A vaccine that offers protection from kala-azar, a deadly infection that affects large numbers of poor people in eastern India as well as neighbouring Nepal and Bangladesh, could be developed by crippling the disease-causing organism’s ability to access a vital iron-containing molecule, according to research from a team of Indian scientists.
Kala-azar — or visceral leishmaniasis — is the most severe form of disease produced by the single-celled parasite, Leishmania . Several internal organs, such as the spleen, liver and bone marrow, get affected and the infection can be fatal if left untreated. The parasite spreads when an infected female sandfly feeds on humans.
The World Health Organisation estimates that five lakh cases of kala-azar, with around 50,000 deaths, could be occurring each year in the Indian subcontinent, parts of Africa, southern Europe as well as central and south America. Among parasitic diseases, only malaria kills more people.
Nearly one lakh people become infected annually in India, Bangladesh and Nepal, according to the WHO figures. In India, the disease is endemic in Bihar, Jharkhand, Uttar Pradesh and West Bengal.
Drugs to treat the infection are toxic and expensive, and drug resistance has grown. No vaccine has yet been licensed to prevent infection.
In their quest for a vaccine, the Indian scientists have taken advantage of the Leishmania parasite’s inability to synthesise a crucial iron-containing molecule, haem, that it needs. It therefore relies on pulling in its human victim’s haemoglobin, the molecule that allows red blood cells to carry oxygen all over the body. The parasite then breaks up the haemoglobin and makes use of the haem.

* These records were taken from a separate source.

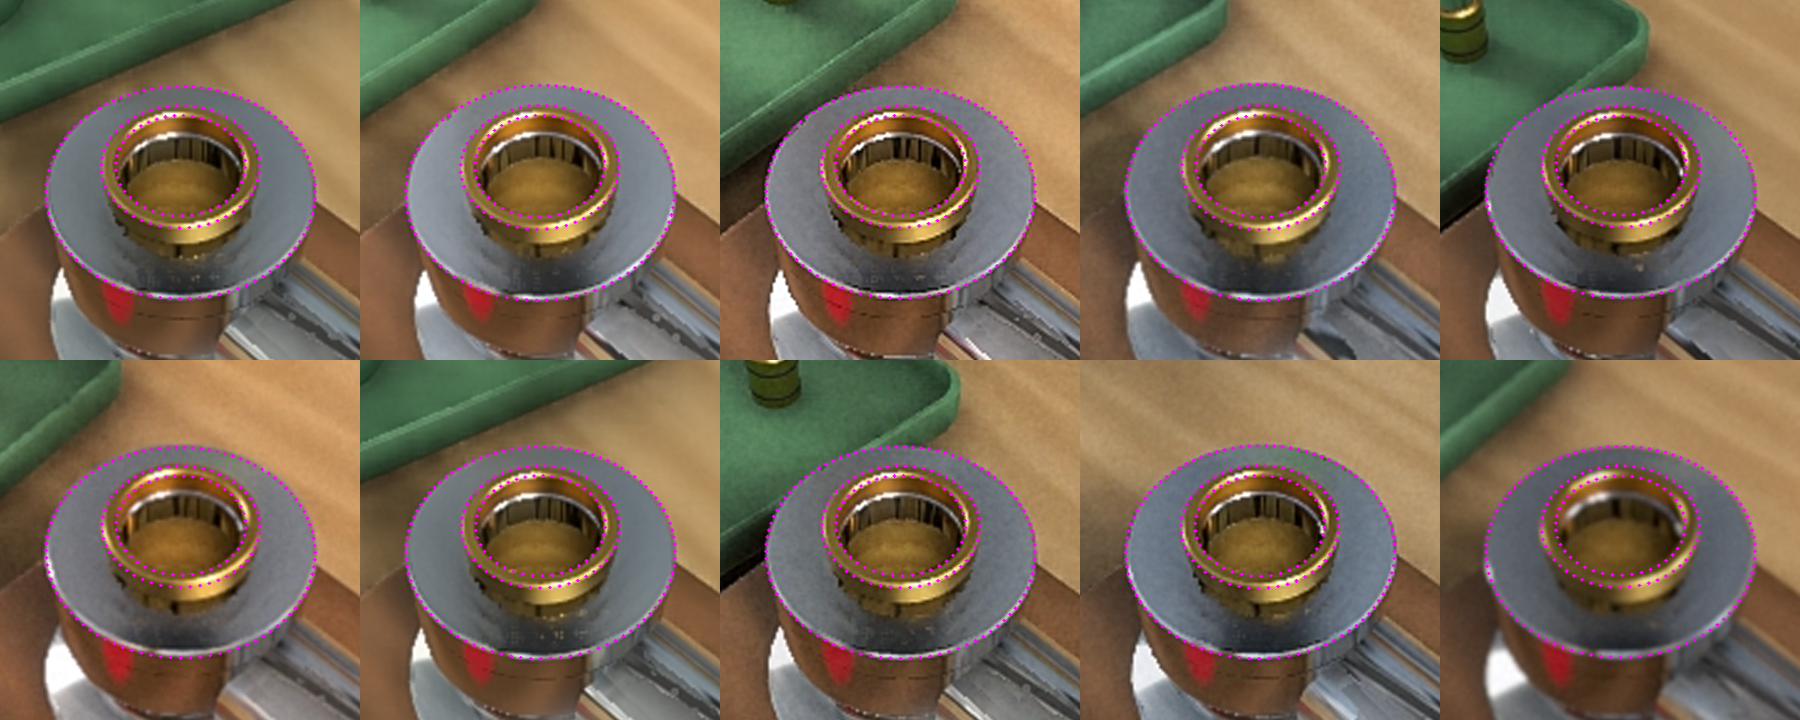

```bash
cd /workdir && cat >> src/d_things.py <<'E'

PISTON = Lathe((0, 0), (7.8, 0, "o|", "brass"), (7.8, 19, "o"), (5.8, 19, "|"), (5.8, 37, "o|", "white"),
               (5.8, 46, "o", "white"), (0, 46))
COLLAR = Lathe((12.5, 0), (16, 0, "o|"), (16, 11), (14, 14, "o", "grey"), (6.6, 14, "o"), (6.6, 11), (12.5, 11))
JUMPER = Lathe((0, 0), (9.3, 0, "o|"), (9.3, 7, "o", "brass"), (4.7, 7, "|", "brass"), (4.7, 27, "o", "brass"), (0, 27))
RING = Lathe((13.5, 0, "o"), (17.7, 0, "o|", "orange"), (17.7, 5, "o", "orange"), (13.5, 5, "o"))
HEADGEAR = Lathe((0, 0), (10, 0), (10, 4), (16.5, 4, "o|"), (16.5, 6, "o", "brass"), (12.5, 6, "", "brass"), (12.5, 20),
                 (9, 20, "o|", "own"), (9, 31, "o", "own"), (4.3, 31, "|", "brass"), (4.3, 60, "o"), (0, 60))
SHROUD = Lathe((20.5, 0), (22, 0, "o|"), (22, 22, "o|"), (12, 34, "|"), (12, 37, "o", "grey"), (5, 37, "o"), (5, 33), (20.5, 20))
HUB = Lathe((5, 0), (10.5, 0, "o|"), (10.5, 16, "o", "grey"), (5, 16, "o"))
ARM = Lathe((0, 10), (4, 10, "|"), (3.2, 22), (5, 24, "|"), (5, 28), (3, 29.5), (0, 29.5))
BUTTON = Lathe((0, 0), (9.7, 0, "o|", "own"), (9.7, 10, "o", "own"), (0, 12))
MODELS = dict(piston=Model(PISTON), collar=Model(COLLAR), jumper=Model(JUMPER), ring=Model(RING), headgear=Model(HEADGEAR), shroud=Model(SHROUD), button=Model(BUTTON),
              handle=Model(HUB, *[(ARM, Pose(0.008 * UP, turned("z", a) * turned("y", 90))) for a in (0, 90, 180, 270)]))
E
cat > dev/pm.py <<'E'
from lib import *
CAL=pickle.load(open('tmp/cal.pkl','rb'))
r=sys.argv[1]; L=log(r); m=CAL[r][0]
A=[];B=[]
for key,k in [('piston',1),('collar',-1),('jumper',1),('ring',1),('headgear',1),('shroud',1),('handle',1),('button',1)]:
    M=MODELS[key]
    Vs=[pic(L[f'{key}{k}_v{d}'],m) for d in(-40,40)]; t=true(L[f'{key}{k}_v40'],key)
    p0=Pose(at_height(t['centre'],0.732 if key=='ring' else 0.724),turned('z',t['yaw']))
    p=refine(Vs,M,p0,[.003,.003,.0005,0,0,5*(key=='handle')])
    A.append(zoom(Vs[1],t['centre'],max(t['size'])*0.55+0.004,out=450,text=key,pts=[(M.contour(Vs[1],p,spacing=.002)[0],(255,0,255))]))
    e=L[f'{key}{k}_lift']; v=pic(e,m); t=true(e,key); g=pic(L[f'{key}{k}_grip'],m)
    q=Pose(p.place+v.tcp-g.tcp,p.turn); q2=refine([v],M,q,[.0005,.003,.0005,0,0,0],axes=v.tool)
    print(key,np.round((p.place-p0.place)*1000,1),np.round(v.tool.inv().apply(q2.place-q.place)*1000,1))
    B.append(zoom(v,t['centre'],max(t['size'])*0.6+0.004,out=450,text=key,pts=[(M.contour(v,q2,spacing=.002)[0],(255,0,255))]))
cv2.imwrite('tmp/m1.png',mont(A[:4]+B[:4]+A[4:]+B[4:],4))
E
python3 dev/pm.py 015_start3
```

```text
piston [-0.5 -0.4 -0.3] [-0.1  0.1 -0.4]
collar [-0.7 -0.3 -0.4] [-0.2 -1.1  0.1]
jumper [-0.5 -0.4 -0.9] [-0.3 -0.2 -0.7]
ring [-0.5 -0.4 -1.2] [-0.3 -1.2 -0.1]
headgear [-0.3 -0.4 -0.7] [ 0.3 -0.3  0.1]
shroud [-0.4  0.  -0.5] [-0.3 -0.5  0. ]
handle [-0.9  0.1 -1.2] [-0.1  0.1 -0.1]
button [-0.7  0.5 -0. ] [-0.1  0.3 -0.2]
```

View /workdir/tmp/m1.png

Amitabha Mukhopadhyay of the National Institute of Immunology in Delhi and others showed 14 years back that the parasite used a protein on its outer surface to attach and drag in the haemoglobin. This protein is known as the haemoglobin receptor.
Dr. Mukhopadhyay and his colleagues have now found that a vaccine aimed at this receptor was able to protect mice and hamsters from the parasite. Their work has just been published in Science Translational Medicine .
The scientists made the vaccine by putting genetic information for the haemoglobin receptor into a strip of DNA. This DNA was then injected into the muscles of mice and hamsters. Muscle cells took up the DNA and produced the receptor protein. The protein generated a range of protective immune responses in the animals, including the production of antibodies that could block the haemoglobin receptor when the actual parasite turned up. The parasite was thus prevented from getting the haemoglobin it needed to survive.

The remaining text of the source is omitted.